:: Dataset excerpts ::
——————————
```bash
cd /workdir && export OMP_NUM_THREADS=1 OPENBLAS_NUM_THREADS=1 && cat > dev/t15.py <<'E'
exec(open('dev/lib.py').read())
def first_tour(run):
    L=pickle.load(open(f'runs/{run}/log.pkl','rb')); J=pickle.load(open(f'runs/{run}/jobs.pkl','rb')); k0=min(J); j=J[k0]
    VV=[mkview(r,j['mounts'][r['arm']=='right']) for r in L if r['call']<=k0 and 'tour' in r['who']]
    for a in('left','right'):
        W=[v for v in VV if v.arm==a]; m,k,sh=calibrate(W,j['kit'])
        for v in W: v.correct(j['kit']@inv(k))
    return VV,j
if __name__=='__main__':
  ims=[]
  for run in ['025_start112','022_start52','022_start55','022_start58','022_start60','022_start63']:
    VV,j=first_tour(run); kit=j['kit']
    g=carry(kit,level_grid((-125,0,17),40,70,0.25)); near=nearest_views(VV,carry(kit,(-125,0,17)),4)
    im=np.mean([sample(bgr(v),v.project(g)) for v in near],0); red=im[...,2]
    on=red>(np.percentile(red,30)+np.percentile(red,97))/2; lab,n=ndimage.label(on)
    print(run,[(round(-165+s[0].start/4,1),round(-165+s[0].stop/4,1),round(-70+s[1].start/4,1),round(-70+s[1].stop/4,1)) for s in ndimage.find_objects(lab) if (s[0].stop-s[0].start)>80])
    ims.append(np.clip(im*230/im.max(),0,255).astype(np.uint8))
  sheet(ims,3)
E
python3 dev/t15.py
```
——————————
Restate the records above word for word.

```bash
cd /workdir && export OMP_NUM_THREADS=1 OPENBLAS_NUM_THREADS=1 && cat > dev/t15.py <<'E'
exec(open('dev/lib.py').read())
def first_tour(run):
    L=pickle.load(open(f'runs/{run}/log.pkl','rb')); J=pickle.load(open(f'runs/{run}/jobs.pkl','rb')); k0=min(J); j=J[k0]
    VV=[mkview(r,j['mounts'][r['arm']=='right']) for r in L if r['call']<=k0 and 'tour' in r['who']]
    for a in('left','right'):
        W=[v for v in VV if v.arm==a]; m,k,sh=calibrate(W,j['kit'])
        for v in W: v.correct(j['kit']@inv(k))
    return VV,j
if __name__=='__main__':
  ims=[]
  for run in ['025_start112','022_start52','022_start55','022_start58','022_start60','022_start63']:
    VV,j=first_tour(run); kit=j['kit']
    g=carry(kit,level_grid((-125,0,17),40,70,0.25)); near=nearest_views(VV,carry(kit,(-125,0,17)),4)
    im=np.mean([sample(bgr(v),v.project(g)) for v in near],0); red=im[...,2]
    on=red>(np.percentile(red,30)+np.percentile(red,97))/2; lab,n=ndimage.label(on)
    print(run,[(round(-165+s[0].start/4,1),round(-165+s[0].stop/4,1),round(-70+s[1].start/4,1),round(-70+s[1].stop/4,1)) for s in ndimage.find_objects(lab) if (s[0].stop-s[0].start)>80])
    ims.append(np.clip(im*230/im.max(),0,255).astype(np.uint8))
  sheet(ims,3)
E
python3 dev/t15.py
```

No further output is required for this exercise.